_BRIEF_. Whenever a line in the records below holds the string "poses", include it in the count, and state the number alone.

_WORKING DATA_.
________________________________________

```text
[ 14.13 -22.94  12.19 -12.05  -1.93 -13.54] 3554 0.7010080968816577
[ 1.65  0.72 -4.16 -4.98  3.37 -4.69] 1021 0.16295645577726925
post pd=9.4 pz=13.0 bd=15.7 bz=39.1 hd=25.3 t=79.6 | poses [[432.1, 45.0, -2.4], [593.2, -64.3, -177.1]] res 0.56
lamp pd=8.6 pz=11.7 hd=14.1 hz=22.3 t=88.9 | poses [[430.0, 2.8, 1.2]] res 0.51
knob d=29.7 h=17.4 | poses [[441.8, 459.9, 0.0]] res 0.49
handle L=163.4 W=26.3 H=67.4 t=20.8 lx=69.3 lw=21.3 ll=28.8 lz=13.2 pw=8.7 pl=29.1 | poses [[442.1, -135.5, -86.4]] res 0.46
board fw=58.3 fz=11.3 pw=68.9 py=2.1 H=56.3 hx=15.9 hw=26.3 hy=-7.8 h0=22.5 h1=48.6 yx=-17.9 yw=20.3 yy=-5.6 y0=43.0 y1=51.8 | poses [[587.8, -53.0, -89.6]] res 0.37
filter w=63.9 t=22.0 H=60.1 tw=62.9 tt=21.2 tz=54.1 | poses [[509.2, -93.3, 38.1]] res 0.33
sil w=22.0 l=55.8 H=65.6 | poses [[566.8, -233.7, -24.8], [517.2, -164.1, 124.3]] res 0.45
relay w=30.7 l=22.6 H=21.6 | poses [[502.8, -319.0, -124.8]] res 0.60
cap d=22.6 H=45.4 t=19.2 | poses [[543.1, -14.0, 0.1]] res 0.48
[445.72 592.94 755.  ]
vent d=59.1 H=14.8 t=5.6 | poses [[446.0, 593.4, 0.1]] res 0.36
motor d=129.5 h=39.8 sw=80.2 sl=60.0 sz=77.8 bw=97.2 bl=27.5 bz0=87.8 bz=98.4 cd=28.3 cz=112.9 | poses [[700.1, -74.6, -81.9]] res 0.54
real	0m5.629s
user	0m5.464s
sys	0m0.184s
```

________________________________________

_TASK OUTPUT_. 11